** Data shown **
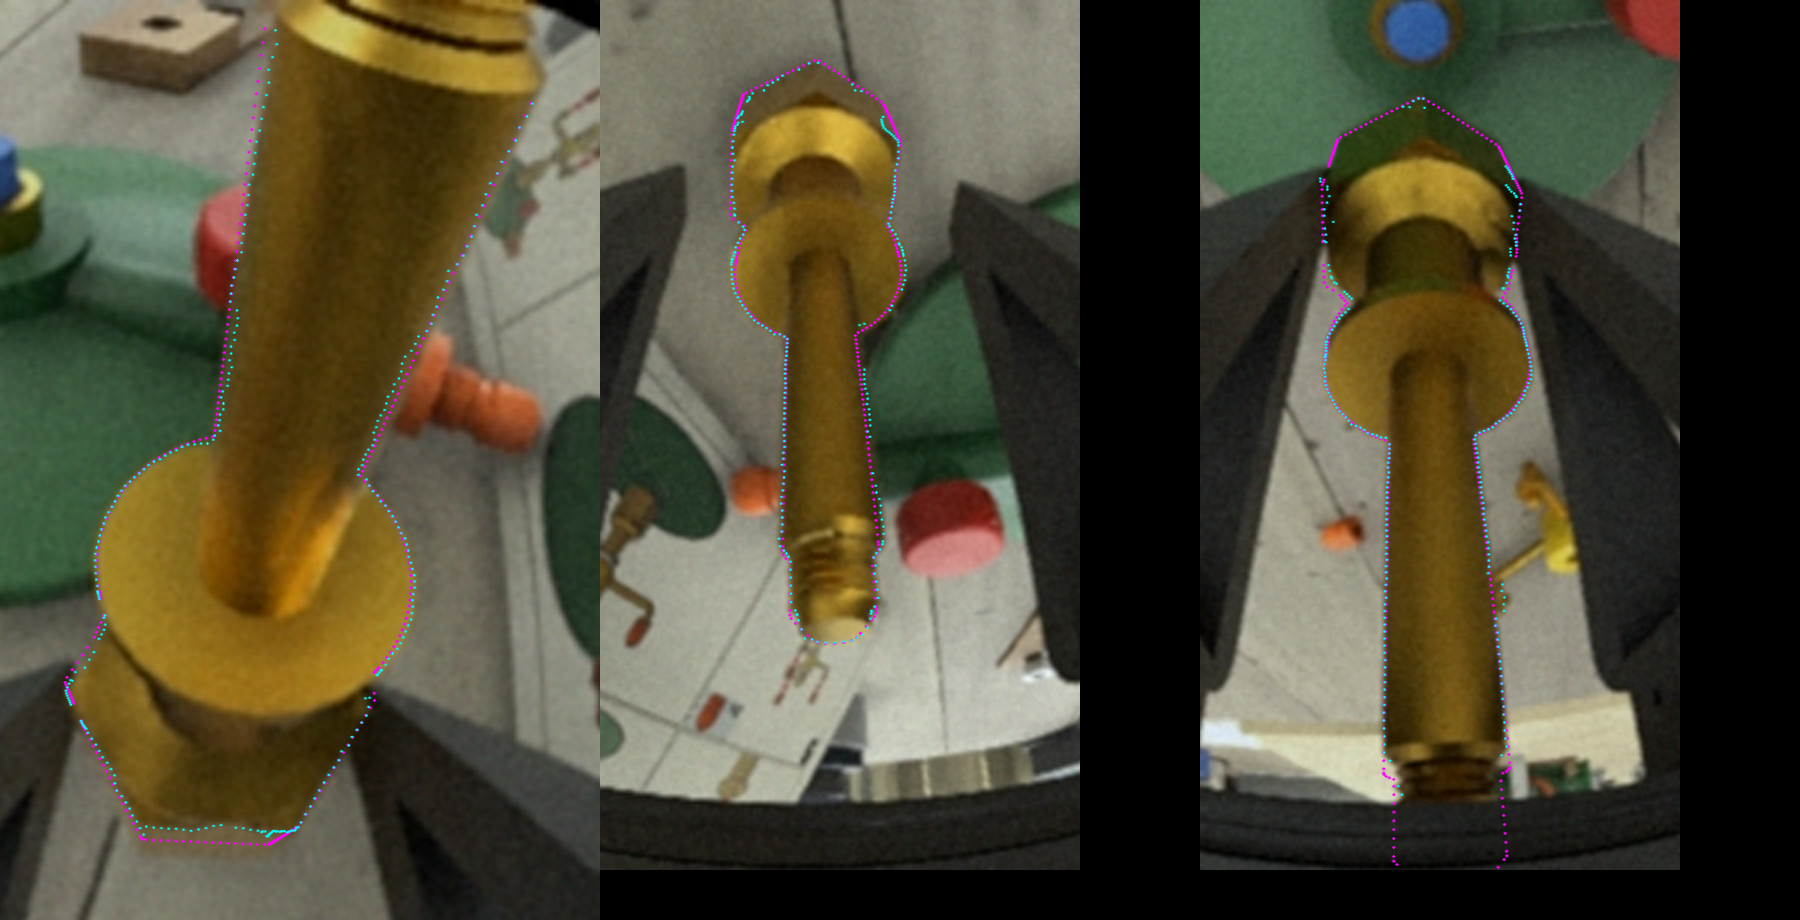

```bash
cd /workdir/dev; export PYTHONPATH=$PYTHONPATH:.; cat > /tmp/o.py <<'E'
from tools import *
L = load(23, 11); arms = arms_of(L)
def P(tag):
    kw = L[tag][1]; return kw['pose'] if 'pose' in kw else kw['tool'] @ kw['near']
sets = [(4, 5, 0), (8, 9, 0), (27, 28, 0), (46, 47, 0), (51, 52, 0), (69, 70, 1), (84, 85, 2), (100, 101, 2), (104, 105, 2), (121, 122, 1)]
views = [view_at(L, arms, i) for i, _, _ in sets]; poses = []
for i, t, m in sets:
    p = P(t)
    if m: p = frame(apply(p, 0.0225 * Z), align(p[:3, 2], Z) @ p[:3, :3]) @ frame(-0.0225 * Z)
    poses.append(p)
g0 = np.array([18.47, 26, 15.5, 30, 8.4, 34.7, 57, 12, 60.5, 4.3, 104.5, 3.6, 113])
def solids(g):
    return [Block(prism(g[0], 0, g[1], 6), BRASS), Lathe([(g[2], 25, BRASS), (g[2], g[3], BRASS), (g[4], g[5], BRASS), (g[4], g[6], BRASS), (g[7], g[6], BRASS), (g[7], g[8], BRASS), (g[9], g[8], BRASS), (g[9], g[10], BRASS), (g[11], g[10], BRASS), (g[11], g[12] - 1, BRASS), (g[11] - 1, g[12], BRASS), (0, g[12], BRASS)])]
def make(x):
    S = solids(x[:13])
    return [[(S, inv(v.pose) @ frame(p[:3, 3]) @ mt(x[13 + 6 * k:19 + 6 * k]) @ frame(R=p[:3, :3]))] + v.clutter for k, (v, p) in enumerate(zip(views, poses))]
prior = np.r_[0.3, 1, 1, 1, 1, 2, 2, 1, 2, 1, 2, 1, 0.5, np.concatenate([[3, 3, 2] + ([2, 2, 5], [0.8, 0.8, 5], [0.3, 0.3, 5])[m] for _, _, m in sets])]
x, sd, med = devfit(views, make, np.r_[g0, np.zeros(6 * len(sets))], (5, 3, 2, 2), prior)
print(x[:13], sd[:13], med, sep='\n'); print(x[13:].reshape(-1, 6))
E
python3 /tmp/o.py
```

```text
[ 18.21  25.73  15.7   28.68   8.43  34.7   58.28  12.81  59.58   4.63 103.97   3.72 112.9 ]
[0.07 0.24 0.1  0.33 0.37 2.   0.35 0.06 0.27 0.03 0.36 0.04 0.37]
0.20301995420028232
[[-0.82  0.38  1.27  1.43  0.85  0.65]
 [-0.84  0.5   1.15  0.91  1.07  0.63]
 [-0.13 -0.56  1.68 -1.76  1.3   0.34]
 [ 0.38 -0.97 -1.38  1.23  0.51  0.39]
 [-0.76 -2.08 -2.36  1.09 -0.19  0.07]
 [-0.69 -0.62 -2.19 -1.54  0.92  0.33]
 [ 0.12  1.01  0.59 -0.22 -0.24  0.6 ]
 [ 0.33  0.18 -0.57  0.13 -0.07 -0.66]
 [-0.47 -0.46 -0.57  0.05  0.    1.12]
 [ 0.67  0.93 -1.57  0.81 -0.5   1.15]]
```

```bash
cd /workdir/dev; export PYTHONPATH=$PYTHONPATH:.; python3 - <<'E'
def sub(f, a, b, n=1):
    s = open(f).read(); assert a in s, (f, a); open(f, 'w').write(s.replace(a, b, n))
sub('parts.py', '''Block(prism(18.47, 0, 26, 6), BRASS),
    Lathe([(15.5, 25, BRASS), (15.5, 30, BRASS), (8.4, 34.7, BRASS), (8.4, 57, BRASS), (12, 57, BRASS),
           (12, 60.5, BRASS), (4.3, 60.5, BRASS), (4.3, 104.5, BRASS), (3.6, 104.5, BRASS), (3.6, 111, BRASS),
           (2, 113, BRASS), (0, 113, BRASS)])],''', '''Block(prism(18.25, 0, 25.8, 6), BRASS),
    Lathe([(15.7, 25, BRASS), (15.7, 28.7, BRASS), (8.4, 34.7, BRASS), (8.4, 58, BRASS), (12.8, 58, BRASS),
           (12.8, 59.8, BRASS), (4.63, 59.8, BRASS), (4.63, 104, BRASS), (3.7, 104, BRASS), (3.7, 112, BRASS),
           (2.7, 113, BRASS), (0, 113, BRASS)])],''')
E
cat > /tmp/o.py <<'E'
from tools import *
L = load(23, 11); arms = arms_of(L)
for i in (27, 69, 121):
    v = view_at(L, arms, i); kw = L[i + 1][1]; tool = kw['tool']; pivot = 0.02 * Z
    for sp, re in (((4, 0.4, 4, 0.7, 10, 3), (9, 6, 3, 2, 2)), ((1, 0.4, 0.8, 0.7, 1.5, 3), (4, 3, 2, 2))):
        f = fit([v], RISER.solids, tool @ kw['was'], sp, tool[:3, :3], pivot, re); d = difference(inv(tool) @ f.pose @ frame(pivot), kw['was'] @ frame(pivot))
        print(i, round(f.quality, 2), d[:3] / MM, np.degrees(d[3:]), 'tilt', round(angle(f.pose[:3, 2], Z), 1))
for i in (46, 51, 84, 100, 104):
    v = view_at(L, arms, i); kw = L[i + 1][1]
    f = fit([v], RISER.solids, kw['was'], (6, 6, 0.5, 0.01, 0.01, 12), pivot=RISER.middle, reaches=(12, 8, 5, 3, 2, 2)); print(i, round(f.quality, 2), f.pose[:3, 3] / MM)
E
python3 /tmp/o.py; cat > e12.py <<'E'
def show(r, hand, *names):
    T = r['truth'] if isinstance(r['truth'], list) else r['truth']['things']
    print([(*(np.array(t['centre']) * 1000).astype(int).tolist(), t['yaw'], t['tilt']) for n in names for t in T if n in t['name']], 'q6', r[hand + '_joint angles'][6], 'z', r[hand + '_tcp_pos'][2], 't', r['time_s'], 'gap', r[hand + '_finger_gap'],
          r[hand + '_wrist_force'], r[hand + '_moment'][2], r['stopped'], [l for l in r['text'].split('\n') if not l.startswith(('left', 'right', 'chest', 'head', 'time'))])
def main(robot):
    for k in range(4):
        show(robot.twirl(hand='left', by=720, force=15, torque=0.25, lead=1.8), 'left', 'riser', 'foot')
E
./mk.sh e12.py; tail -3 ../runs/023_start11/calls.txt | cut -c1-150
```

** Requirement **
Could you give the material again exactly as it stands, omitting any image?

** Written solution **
```bash
cd /workdir/dev; export PYTHONPATH=$PYTHONPATH:.; cat > /tmp/o.py <<'E'
from tools import *
L = load(23, 11); arms = arms_of(L)
def P(tag):
    kw = L[tag][1]; return kw['pose'] if 'pose' in kw else kw['tool'] @ kw['near']
sets = [(4, 5, 0), (8, 9, 0), (27, 28, 0), (46, 47, 0), (51, 52, 0), (69, 70, 1), (84, 85, 2), (100, 101, 2), (104, 105, 2), (121, 122, 1)]
views = [view_at(L, arms, i) for i, _, _ in sets]; poses = []
for i, t, m in sets:
    p = P(t)
    if m: p = frame(apply(p, 0.0225 * Z), align(p[:3, 2], Z) @ p[:3, :3]) @ frame(-0.0225 * Z)
    poses.append(p)
g0 = np.array([18.47, 26, 15.5, 30, 8.4, 34.7, 57, 12, 60.5, 4.3, 104.5, 3.6, 113])
def solids(g):
    return [Block(prism(g[0], 0, g[1], 6), BRASS), Lathe([(g[2], 25, BRASS), (g[2], g[3], BRASS), (g[4], g[5], BRASS), (g[4], g[6], BRASS), (g[7], g[6], BRASS), (g[7], g[8], BRASS), (g[9], g[8], BRASS), (g[9], g[10], BRASS), (g[11], g[10], BRASS), (g[11], g[12] - 1, BRASS), (g[11] - 1, g[12], BRASS), (0, g[12], BRASS)])]
def make(x):
    S = solids(x[:13])
    return [[(S, inv(v.pose) @ frame(p[:3, 3]) @ mt(x[13 + 6 * k:19 + 6 * k]) @ frame(R=p[:3, :3]))] + v.clutter for k, (v, p) in enumerate(zip(views, poses))]
prior = np.r_[0.3, 1, 1, 1, 1, 2, 2, 1, 2, 1, 2, 1, 0.5, np.concatenate([[3, 3, 2] + ([2, 2, 5], [0.8, 0.8, 5], [0.3, 0.3, 5])[m] for _, _, m in sets])]
x, sd, med = devfit(views, make, np.r_[g0, np.zeros(6 * len(sets))], (5, 3, 2, 2), prior)
print(x[:13], sd[:13], med, sep='\n'); print(x[13:].reshape(-1, 6))
E
python3 /tmp/o.py
```

```text
[ 18.21  25.73  15.7   28.68   8.43  34.7   58.28  12.81  59.58   4.63 103.97   3.72 112.9 ]
[0.07 0.24 0.1  0.33 0.37 2.   0.35 0.06 0.27 0.03 0.36 0.04 0.37]
0.20301995420028232
[[-0.82  0.38  1.27  1.43  0.85  0.65]
 [-0.84  0.5   1.15  0.91  1.07  0.63]
 [-0.13 -0.56  1.68 -1.76  1.3   0.34]
 [ 0.38 -0.97 -1.38  1.23  0.51  0.39]
 [-0.76 -2.08 -2.36  1.09 -0.19  0.07]
 [-0.69 -0.62 -2.19 -1.54  0.92  0.33]
 [ 0.12  1.01  0.59 -0.22 -0.24  0.6 ]
 [ 0.33  0.18 -0.57  0.13 -0.07 -0.66]
 [-0.47 -0.46 -0.57  0.05  0.    1.12]
 [ 0.67  0.93 -1.57  0.81 -0.5   1.15]]
```

```bash
cd /workdir/dev; export PYTHONPATH=$PYTHONPATH:.; python3 - <<'E'
def sub(f, a, b, n=1):
    s = open(f).read(); assert a in s, (f, a); open(f, 'w').write(s.replace(a, b, n))
sub('parts.py', '''Block(prism(18.47, 0, 26, 6), BRASS),
    Lathe([(15.5, 25, BRASS), (15.5, 30, BRASS), (8.4, 34.7, BRASS), (8.4, 57, BRASS), (12, 57, BRASS),
           (12, 60.5, BRASS), (4.3, 60.5, BRASS), (4.3, 104.5, BRASS), (3.6, 104.5, BRASS), (3.6, 111, BRASS),
           (2, 113, BRASS), (0, 113, BRASS)])],''', '''Block(prism(18.25, 0, 25.8, 6), BRASS),
    Lathe([(15.7, 25, BRASS), (15.7, 28.7, BRASS), (8.4, 34.7, BRASS), (8.4, 58, BRASS), (12.8, 58, BRASS),
           (12.8, 59.8, BRASS), (4.63, 59.8, BRASS), (4.63, 104, BRASS), (3.7, 104, BRASS), (3.7, 112, BRASS),
           (2.7, 113, BRASS), (0, 113, BRASS)])],''')
E
cat > /tmp/o.py <<'E'
from tools import *
L = load(23, 11); arms = arms_of(L)
for i in (27, 69, 121):
    v = view_at(L, arms, i); kw = L[i + 1][1]; tool = kw['tool']; pivot = 0.02 * Z
    for sp, re in (((4, 0.4, 4, 0.7, 10, 3), (9, 6, 3, 2, 2)), ((1, 0.4, 0.8, 0.7, 1.5, 3), (4, 3, 2, 2))):
        f = fit([v], RISER.solids, tool @ kw['was'], sp, tool[:3, :3], pivot, re); d = difference(inv(tool) @ f.pose @ frame(pivot), kw['was'] @ frame(pivot))
        print(i, round(f.quality, 2), d[:3] / MM, np.degrees(d[3:]), 'tilt', round(angle(f.pose[:3, 2], Z), 1))
for i in (46, 51, 84, 100, 104):
    v = view_at(L, arms, i); kw = L[i + 1][1]
    f = fit([v], RISER.solids, kw['was'], (6, 6, 0.5, 0.01, 0.01, 12), pivot=RISER.middle, reaches=(12, 8, 5, 3, 2, 2)); print(i, round(f.quality, 2), f.pose[:3, 3] / MM)
E
python3 /tmp/o.py; cat > e12.py <<'E'
def show(r, hand, *names):
    T = r['truth'] if isinstance(r['truth'], list) else r['truth']['things']
    print([(*(np.array(t['centre']) * 1000).astype(int).tolist(), t['yaw'], t['tilt']) for n in names for t in T if n in t['name']], 'q6', r[hand + '_joint angles'][6], 'z', r[hand + '_tcp_pos'][2], 't', r['time_s'], 'gap', r[hand + '_finger_gap'],
          r[hand + '_wrist_force'], r[hand + '_moment'][2], r['stopped'], [l for l in r['text'].split('\n') if not l.startswith(('left', 'right', 'chest', 'head', 'time'))])
def main(robot):
    for k in range(4):
        show(robot.twirl(hand='left', by=720, force=15, torque=0.25, lead=1.8), 'left', 'riser', 'foot')
E
./mk.sh e12.py; tail -3 ../runs/023_start11/calls.txt | cut -c1-150
```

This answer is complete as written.